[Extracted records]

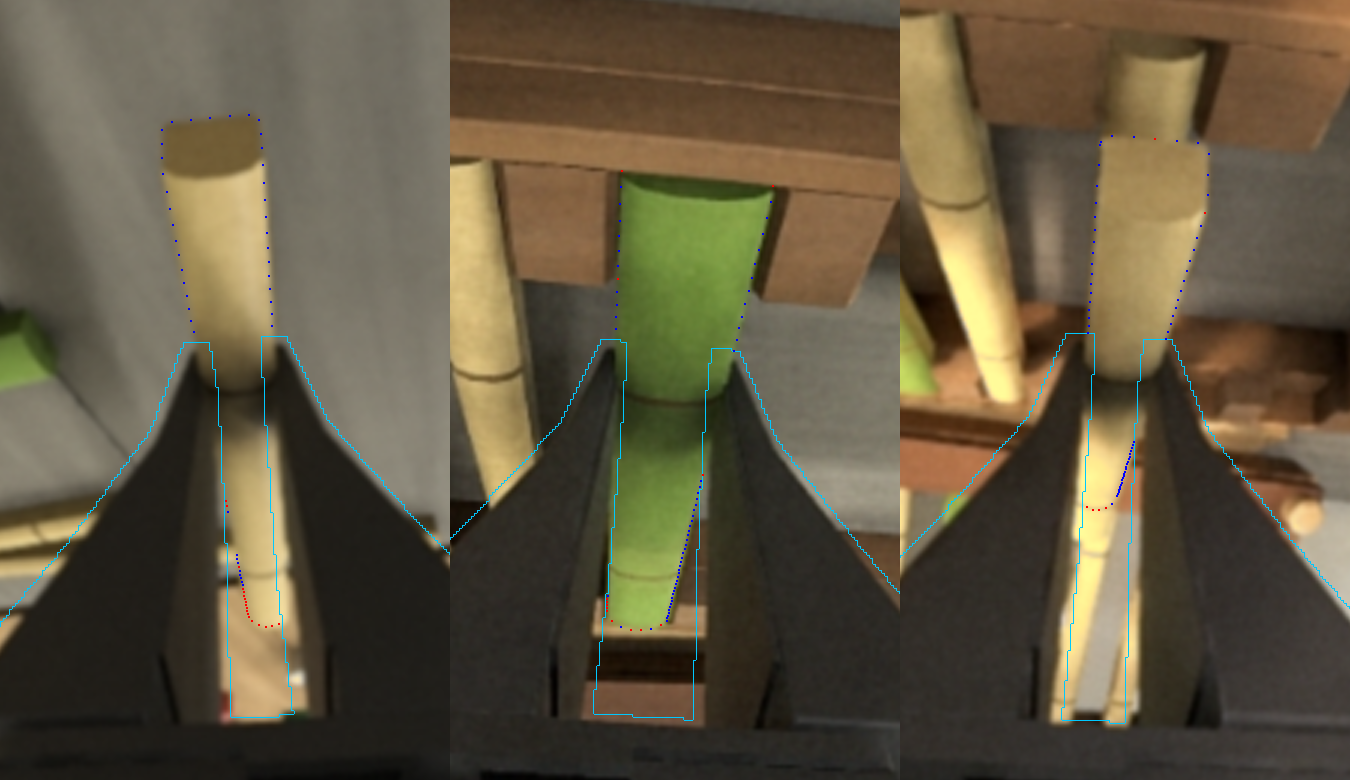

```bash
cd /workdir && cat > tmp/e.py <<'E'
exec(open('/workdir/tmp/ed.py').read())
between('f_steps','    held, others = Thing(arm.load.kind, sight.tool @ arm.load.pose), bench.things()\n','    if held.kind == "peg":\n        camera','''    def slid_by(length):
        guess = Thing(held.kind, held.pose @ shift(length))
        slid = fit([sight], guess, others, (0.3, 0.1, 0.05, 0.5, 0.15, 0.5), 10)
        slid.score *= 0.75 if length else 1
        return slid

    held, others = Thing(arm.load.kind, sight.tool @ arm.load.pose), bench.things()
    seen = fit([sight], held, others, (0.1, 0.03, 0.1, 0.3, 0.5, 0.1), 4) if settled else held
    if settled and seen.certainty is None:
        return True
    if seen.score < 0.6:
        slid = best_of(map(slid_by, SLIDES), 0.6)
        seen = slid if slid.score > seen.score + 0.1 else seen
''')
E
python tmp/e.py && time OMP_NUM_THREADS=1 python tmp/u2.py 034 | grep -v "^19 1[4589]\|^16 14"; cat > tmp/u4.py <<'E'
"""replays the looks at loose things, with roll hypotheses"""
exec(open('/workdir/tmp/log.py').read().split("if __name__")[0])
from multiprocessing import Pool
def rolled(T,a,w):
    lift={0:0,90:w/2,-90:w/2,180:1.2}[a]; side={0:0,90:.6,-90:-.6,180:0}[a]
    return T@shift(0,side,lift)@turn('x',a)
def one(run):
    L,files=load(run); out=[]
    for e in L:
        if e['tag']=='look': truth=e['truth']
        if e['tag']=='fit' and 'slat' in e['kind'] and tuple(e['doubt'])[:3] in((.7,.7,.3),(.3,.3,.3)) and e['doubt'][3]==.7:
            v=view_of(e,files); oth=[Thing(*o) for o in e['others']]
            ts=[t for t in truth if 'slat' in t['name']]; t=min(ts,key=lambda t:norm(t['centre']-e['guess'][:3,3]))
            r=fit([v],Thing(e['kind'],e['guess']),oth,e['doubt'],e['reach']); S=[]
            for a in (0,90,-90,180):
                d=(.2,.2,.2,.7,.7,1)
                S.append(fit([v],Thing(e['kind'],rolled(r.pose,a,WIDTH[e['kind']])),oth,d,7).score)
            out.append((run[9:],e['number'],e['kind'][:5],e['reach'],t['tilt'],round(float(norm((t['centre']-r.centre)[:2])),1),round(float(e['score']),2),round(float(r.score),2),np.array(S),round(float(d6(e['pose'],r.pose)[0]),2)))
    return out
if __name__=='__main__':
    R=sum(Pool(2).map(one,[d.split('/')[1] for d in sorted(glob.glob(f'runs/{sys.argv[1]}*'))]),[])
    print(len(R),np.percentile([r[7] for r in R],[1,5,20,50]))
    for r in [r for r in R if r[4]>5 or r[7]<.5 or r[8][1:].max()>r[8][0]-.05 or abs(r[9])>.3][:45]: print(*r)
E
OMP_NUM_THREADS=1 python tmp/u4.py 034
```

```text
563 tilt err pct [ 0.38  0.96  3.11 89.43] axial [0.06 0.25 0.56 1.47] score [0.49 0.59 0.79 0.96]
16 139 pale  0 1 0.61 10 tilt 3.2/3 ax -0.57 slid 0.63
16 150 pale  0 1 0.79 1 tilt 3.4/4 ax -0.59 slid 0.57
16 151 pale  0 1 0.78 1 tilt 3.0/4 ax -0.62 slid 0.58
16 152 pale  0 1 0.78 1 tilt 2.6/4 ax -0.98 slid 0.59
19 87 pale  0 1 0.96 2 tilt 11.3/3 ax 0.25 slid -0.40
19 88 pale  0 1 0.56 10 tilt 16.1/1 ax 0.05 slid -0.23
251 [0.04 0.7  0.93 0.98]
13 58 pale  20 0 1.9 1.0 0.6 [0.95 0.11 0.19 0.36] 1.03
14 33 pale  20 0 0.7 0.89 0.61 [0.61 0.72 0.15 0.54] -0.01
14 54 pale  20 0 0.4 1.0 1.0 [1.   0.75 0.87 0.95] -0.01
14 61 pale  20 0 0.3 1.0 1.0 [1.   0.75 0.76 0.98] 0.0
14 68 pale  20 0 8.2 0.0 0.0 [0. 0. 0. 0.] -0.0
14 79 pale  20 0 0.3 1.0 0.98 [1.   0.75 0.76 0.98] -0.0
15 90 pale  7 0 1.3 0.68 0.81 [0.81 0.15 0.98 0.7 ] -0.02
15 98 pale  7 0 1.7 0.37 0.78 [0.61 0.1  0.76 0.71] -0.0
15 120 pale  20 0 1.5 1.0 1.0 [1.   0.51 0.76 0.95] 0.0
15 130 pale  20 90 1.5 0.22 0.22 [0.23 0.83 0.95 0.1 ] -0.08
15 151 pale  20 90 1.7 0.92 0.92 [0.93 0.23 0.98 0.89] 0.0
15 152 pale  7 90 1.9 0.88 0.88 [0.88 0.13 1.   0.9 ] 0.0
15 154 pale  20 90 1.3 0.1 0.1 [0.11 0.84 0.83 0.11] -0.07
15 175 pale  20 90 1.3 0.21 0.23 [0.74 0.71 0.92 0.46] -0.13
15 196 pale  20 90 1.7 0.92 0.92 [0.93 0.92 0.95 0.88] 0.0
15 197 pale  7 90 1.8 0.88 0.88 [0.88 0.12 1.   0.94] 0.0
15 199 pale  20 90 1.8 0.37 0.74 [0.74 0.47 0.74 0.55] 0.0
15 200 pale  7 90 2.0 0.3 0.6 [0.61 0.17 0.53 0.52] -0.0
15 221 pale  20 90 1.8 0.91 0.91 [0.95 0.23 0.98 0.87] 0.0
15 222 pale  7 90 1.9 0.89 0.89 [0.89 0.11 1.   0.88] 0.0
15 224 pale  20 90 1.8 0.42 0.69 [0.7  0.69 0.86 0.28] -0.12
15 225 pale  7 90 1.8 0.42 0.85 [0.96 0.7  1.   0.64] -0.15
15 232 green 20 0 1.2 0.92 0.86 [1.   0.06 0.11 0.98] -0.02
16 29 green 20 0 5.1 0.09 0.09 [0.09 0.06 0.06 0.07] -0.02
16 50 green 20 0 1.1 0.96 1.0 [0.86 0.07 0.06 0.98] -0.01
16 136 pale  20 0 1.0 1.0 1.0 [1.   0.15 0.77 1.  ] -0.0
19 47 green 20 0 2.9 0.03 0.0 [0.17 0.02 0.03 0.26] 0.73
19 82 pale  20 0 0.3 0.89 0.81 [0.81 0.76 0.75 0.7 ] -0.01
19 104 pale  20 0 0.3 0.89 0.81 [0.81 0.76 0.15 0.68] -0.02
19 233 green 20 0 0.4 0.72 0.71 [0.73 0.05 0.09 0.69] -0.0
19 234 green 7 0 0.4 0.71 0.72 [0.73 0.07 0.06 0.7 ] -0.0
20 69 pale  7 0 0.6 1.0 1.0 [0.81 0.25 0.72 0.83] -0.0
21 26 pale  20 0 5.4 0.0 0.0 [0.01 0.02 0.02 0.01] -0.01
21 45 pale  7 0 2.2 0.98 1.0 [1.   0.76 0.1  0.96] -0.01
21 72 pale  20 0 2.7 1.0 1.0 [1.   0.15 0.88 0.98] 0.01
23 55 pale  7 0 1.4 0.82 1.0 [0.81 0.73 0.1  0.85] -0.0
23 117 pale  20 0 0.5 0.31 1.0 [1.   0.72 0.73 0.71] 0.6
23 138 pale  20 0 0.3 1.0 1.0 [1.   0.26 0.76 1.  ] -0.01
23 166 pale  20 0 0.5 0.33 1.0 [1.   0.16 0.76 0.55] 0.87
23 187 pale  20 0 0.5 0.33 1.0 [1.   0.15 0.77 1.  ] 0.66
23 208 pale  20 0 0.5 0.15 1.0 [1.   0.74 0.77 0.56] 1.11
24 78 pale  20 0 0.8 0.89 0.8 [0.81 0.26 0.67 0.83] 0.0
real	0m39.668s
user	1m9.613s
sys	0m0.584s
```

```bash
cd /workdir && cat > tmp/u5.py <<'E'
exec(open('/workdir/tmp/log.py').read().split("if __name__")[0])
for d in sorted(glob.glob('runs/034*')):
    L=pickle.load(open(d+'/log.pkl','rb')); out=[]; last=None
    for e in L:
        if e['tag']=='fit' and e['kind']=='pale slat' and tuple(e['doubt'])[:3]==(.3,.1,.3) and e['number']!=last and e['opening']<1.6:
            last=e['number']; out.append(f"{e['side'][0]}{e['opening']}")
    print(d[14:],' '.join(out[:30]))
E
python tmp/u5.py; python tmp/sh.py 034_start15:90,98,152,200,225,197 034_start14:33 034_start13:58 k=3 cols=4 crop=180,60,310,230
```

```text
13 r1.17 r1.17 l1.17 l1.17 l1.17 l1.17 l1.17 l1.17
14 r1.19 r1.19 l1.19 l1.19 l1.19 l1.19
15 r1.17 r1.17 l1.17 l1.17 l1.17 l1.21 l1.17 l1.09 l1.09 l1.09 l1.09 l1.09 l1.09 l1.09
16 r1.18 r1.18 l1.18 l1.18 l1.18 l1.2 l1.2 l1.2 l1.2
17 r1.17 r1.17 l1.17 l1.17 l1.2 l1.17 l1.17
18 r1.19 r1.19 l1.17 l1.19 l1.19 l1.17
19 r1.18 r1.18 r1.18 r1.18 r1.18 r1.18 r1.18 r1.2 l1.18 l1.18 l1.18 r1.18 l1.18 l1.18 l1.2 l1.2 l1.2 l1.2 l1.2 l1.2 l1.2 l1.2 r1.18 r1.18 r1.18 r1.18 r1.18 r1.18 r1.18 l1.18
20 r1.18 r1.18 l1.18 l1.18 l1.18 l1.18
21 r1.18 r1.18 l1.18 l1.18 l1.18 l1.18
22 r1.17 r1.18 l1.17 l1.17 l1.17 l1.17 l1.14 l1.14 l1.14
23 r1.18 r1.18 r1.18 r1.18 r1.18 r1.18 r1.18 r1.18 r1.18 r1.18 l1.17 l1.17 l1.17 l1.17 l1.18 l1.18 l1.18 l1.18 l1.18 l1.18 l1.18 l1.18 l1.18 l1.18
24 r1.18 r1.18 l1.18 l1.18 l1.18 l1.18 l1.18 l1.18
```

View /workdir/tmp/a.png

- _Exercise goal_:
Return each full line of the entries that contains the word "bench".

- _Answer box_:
between('f_steps','    held, others = Thing(arm.load.kind, sight.tool @ arm.load.pose), bench.things()\n','    if held.kind == "peg":\n        camera','''    def slid_by(length):
    held, others = Thing(arm.load.kind, sight.tool @ arm.load.pose), bench.things()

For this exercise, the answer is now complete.